Wajahku dengan cepat menatap Shin yang menyeletuk, "apa yang kalian maksudkan?"

"Ada apa?"

Pandangan mataku beralih ke arah Haruki yang berjalan mendekat disusul Izumi yang juga berjalan di belakangnya, "mereka mengatakan, bahwa asal sihir tersebut berada di manusia yang mereka makan. Sebentar nii-chan, aku ingin mencoba untuk memastikannya lagi," ungkapku sambil menoleh kembali ke arah Shin dan juga Uki.

"Jelaskan semuanya ke-"

Belum sempat aku menyelesaikan kata-kata, aku dikejutkan oleh suara keras yang terdengar seperti sesuatu yang dirobohkan. Tiga kuda milik saudaraku yang sebelumnya berdiri, turut duduk saat Tama berjalan mendekat hingga merobohkan beberapa bangunan dan rumah yang ia lewati. "Hewan apa lagi itu?
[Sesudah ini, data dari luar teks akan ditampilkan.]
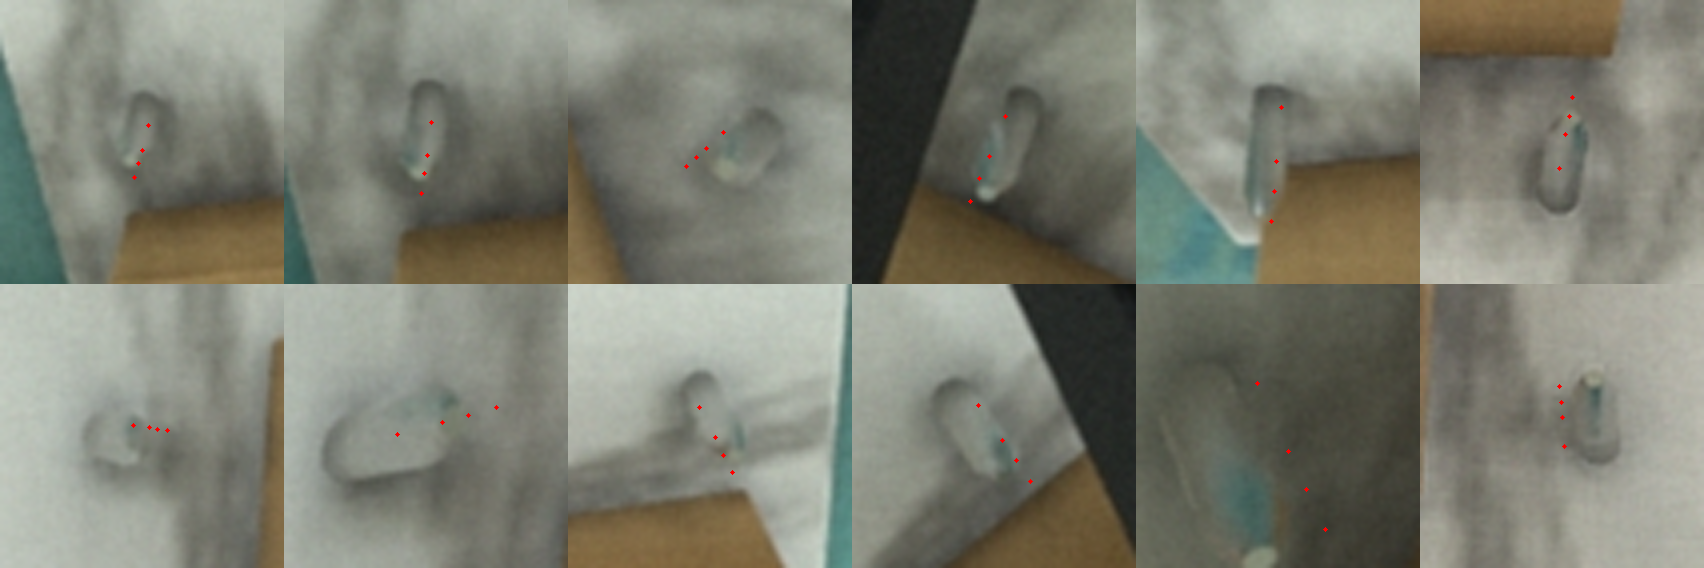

Berapa banyak hewan yang kau miliki?" gumam Zeki yang telah berdiri di dekatku.

"Ular ini bernama Shin, dan dia bernama Tama," ungkapku sambil tetap bergeming menatapi kura-kura hitam raksasa yang berjalan ke arah kami.

"Acey, kau juga di sini?"

Aku menoleh ke arah Zeki yang mengusap kepala Acey di sampingnya, "apa kalian menjadi dekat sejak dia menjagamu beberapa hari di Yadgar?" tanyaku yang membuat pandangan Zeki beralih kepadaku.

"Manticore, bukan? Dia menjagaku dengan baik kemarin," ungkap Zeki, dia bergerak lalu duduk di atas punggung Acey yang telah duduk di dekat kami.

"My Lord!"

Aku beranjak, berjalan mendekati Tama yang memanggil. Langkahku terhenti saat Tama melemparkan sesosok jasad anak kecil laki-laki ke hadapanku, jasad tersebut masih sangat utuh ... Tidak rusak sama sekali, hanya terlihat seperti seorang anak laki-laki yang sedang tertidur. "Apa ini, Tama?" tanyaku dengan menatapnya, kedua mataku membelalak saat kukunya yang tajam itu menancap begitu saja ke tubuh anak laki-laki tersebut.

"Tama?"

Tubuhku mematung saat Tama mengangkat kembali kukunya hingga sebuah lubang menganga mencuat di perut dari jasad anak laki-laki tersebut. Aku sedikit terhentak ketika Uki terbang melewatiku lalu hinggap di atas tubuh anak tadi. Kepala Uki bergerak melewati lubang di perut anak tersebut, dia kembali terbang dengan menjatuhkan sebuah batu berwarna hitam di dekatku dari mulutnya.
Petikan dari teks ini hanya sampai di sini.